The problem with robo advice is that it is targeted to people who are already inclined to invest. It doesn’t offer the wealth manager’s personal touch of trying to educate and answer questions of a worried first time anxious customer or providing rationale for why a particular recommendation was made.

However, if cognitive capabilities such as artificial intelligence and natural language processing are deployed together, deploying a chat bot or voice bot could potentially mimic the interactions you’d have with a wealth manager much better. An example would be the robo advice bot telling you that you have an amount in cash that you haven’t touched for the past two years and seeing if you’d like to take a look at their investment products.
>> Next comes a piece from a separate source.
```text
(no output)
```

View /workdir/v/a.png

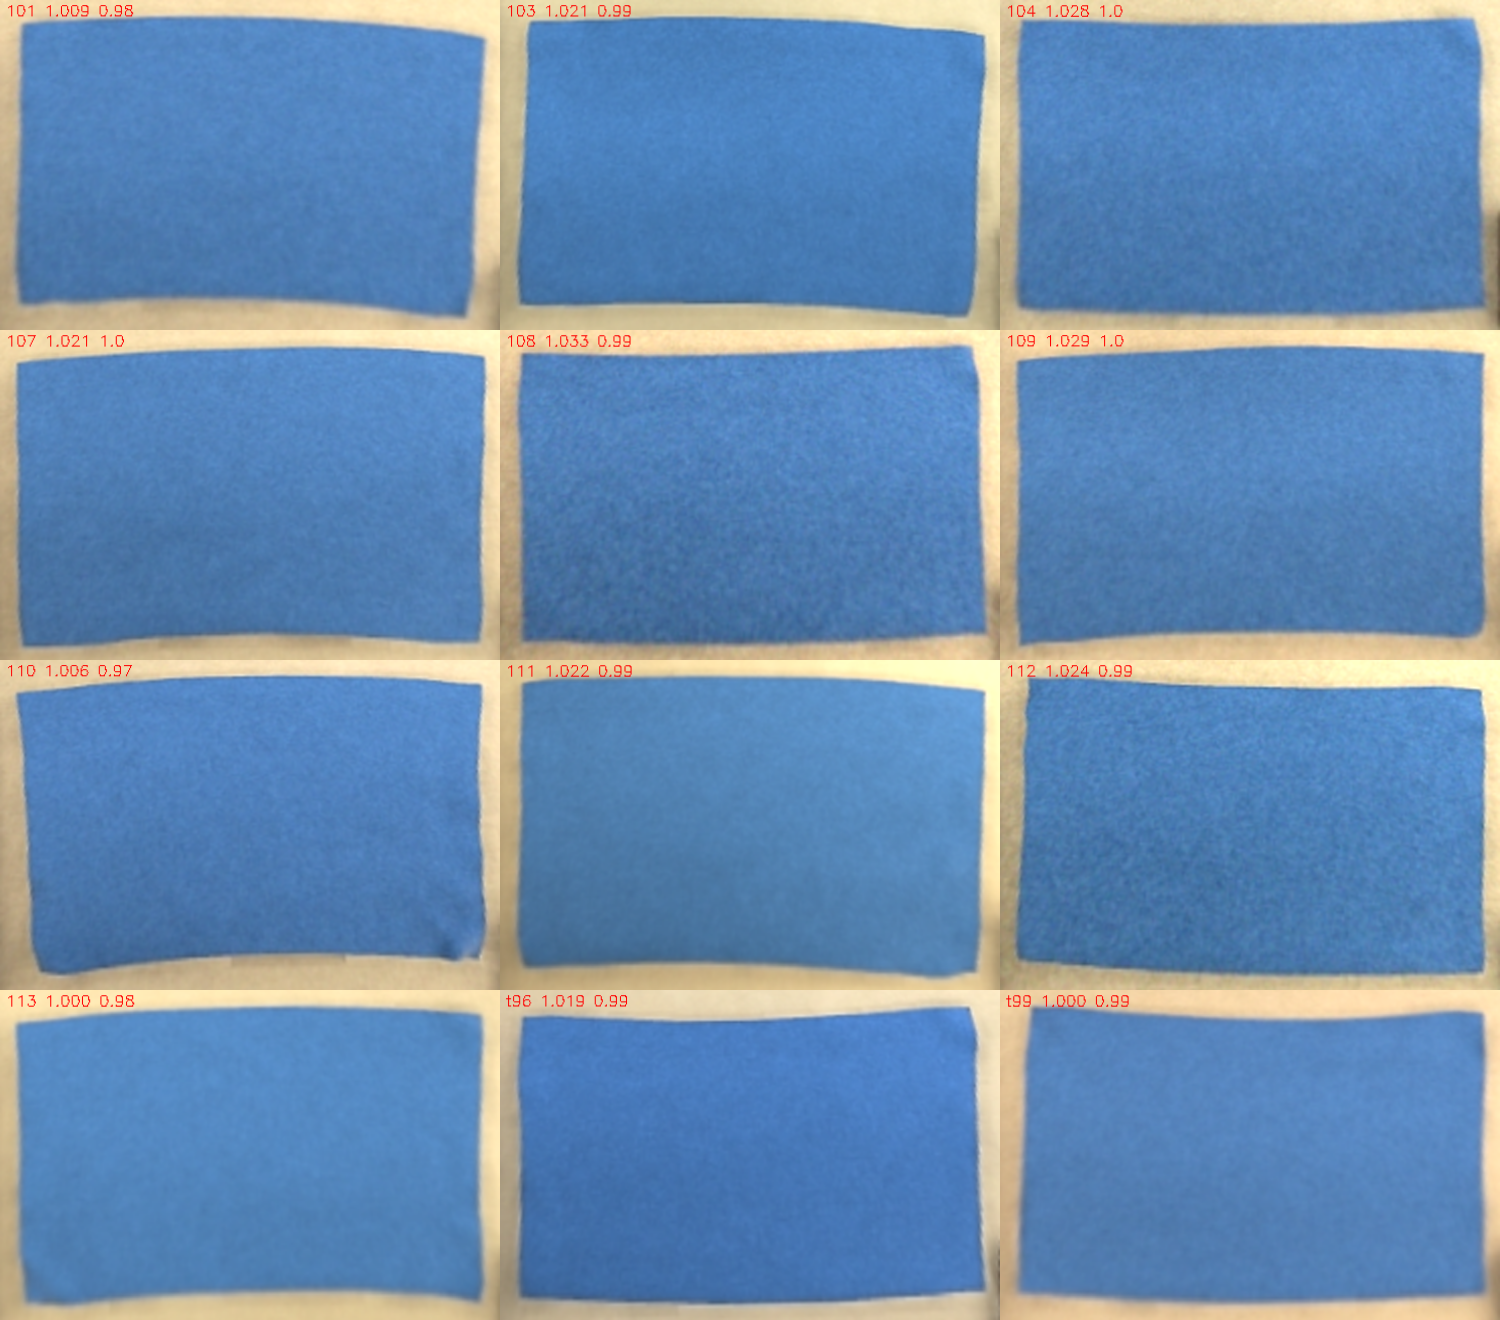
IBM research said that a large bank focused on investigating how cognitive capabilities can help customers select higher-value investments discovered that many of their customers make cash deposits because they are either unaware or uneducated about alternative investment options. By facilitating artificially intelligent personalized dialogue, the bank can help customers make better investment decisions based on their individual situations.

This gives consumers access to cheap or potentially free tailored digital wealth management advice. For banks and fund managers, this widens up their potential consumer base but also comes with an expectation of banks and fund managers to provide digital real-time client servicing.

Trading

It’s not a new concept to rely on computer algorithms to make trades. Preqin claims that around 1,360 hedge funds make the majority of their trades with the help of computer models. This is nine percent of all funds totaling a staggering $197 billion in combined assets under management. High frequency trading is even fully automated where computer algorithms have taken over human interaction.

Data scientists may apply traditional machine learning algorithms to solve complex problems. However, these models don’t adapt to new circumstances as they are somewhat static. This means that as the market changes, the models may not work as brilliantly, because they failed to account for the market change. However, with new techniques such as Deep Learning combined with cognitive computing, models are moving towards an artificially intelligent system that not only analyzes large amounts of data at speed, but also uses that data and it’s outcomes to improve themselves.

IBM did research into a European bank whose sales teams follow detailed approval processes to fully vet potential trades for complex transactions involving institutional clients. Since the process requires a lot of approvals relating to credit and market risk constraints, compliance issues and regulatory policies, it is very time consuming. Sometimes, the market changes in the middle of the process, rendering the initial recommendation obsolete. Utilizing a cognitive system can speed up information digestion of the policies and regulatory documents, enabling more opportune trade recommendations based on the latest information and market conditions.

The impact for customers will be performance related. Either the AI enhanced product will be better or worse than the traditional model. This will obviously depend on the AI and the fund. In theory, customers would also be served at a faster speed since AI could speed up much of the decision making process because of better outputs (results). Data prep and processing remains as it was. It’s not so that a recurrent neural network will gather the data by itself, that’s something humans still need to build. Although, in 20 years or so, there may be some automated feature extraction, we’re still a long way away from AI that does all this by itself. However, banks would be experiencing a huge change in their trading process and tread a fine line between determining what’s to be done by an expert and what’s to be done by an AI crafted by the expert.

In summary, cognitive computing has the potential to transform personal banking, wealth management and trading. Consumers can expect benefits to quality of information, products and services and speed of service if the banks choose to utilize AI enhanced digital services like bots.